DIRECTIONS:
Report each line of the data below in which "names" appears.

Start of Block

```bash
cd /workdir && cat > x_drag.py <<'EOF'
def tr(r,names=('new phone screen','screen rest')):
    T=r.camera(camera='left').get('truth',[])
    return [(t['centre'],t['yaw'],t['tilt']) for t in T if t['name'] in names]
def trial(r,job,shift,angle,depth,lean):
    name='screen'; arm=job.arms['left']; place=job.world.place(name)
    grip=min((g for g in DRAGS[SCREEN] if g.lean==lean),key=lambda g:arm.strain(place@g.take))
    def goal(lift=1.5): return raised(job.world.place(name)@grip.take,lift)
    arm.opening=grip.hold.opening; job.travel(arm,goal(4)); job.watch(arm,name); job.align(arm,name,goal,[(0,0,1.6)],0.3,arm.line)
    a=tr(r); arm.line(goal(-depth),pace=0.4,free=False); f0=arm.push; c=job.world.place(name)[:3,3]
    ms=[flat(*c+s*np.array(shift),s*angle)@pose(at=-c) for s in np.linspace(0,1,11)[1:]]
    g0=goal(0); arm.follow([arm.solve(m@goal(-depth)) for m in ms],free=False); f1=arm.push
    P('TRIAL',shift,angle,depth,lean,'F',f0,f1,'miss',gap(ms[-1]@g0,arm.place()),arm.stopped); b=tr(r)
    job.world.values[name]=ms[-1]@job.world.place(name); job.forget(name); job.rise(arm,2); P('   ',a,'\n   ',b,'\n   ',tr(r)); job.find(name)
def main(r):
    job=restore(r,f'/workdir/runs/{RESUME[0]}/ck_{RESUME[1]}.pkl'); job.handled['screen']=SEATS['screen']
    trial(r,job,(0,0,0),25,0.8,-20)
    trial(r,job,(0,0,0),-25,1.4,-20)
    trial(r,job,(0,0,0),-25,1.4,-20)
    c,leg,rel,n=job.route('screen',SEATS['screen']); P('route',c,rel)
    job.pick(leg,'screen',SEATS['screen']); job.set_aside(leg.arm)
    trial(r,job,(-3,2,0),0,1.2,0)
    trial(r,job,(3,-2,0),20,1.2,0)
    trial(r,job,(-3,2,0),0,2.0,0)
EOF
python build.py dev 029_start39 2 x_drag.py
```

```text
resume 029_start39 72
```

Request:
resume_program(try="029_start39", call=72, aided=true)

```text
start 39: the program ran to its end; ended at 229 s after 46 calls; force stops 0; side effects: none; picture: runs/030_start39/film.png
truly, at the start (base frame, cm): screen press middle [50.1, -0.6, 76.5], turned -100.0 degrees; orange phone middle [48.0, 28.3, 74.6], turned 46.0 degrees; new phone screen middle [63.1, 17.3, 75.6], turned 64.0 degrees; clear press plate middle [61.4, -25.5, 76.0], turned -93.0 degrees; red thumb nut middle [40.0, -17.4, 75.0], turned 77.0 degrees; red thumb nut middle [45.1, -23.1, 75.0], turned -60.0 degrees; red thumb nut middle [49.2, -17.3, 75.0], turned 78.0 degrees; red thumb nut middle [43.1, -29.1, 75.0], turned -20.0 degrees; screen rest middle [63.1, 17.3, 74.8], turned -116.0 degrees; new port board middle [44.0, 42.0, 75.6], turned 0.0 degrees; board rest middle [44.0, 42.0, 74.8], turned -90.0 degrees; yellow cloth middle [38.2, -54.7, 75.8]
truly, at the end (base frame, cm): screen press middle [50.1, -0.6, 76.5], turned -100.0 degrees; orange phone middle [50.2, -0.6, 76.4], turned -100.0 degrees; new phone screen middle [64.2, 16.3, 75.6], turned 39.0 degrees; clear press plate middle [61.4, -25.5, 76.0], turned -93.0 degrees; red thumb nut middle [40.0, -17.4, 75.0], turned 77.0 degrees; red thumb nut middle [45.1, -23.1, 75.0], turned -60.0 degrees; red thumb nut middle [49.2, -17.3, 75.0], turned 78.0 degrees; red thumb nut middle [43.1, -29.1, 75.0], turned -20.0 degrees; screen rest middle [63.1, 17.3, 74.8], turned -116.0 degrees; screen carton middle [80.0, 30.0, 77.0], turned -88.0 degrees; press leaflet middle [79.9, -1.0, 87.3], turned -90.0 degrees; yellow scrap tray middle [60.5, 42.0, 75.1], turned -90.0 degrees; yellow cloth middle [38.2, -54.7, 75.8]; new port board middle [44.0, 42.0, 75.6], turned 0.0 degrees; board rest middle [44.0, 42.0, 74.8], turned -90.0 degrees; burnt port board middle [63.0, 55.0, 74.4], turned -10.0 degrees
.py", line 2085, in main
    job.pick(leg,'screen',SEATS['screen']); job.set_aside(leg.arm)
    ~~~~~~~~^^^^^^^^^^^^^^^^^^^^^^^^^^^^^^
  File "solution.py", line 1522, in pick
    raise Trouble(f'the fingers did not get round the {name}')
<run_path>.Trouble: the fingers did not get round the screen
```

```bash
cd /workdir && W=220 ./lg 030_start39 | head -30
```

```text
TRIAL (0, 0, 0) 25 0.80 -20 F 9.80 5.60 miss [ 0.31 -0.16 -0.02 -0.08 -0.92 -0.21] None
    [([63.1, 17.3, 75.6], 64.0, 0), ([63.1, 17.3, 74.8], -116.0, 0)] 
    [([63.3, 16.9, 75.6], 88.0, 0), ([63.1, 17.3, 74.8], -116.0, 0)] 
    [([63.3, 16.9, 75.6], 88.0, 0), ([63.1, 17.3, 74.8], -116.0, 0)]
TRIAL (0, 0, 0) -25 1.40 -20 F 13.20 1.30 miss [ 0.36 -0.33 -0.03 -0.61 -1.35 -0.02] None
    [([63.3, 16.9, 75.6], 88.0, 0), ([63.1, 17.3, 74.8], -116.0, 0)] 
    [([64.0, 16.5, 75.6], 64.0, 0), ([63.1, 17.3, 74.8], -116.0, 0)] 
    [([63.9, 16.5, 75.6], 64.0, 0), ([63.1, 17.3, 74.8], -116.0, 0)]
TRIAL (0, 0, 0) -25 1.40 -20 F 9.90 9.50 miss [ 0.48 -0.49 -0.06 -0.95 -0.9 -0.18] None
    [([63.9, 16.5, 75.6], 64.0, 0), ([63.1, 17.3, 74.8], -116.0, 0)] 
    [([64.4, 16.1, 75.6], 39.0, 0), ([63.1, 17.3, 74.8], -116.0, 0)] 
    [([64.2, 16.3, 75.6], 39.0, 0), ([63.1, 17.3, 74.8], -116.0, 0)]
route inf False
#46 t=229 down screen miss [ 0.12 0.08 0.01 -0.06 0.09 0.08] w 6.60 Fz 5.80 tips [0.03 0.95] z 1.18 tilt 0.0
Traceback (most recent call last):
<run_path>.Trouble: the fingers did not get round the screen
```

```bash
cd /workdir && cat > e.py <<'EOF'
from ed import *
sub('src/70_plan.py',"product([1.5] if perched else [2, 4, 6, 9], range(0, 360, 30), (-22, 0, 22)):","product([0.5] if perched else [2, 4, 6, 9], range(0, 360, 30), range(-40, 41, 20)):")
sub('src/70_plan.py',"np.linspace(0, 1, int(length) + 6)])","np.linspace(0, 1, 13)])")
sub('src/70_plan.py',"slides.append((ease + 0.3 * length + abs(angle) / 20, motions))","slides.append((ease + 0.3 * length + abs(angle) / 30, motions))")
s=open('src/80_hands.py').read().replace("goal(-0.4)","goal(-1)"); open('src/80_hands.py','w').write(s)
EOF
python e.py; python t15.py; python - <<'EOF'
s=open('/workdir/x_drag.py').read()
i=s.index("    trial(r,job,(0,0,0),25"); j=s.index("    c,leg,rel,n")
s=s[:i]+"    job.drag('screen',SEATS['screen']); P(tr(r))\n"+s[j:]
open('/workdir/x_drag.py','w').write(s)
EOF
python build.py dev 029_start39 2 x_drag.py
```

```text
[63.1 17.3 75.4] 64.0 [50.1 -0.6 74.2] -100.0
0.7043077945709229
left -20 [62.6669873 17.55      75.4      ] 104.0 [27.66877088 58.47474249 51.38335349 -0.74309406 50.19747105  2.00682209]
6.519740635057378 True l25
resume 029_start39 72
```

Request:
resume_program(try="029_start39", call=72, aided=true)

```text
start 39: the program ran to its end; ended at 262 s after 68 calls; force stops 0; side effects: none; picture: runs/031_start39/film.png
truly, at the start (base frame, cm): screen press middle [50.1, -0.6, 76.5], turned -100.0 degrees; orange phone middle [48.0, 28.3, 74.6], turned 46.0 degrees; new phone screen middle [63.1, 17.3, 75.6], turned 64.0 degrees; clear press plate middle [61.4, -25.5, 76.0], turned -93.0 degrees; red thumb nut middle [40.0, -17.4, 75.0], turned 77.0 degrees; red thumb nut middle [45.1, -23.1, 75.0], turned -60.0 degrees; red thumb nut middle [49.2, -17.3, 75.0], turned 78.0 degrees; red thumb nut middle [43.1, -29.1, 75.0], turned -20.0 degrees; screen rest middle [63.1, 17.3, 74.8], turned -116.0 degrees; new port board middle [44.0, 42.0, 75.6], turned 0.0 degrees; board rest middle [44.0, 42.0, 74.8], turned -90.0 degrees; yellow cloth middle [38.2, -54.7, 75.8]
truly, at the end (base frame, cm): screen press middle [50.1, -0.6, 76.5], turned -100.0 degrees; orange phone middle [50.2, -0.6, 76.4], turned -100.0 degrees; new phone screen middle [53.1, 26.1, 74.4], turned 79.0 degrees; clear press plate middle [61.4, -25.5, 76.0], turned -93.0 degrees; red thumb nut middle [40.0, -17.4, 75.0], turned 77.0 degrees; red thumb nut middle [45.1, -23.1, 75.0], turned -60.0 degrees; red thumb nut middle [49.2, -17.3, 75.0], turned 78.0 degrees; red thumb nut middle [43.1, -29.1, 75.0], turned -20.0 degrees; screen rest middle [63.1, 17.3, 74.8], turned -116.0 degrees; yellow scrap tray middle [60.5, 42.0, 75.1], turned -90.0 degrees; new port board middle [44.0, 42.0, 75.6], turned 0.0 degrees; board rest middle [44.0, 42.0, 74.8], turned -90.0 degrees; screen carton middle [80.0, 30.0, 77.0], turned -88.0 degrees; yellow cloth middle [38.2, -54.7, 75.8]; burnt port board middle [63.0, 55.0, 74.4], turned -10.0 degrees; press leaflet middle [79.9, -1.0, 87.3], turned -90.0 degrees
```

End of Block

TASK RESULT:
def tr(r,names=('new phone screen','screen rest')):
    return [(t['centre'],t['yaw'],t['tilt']) for t in T if t['name'] in names]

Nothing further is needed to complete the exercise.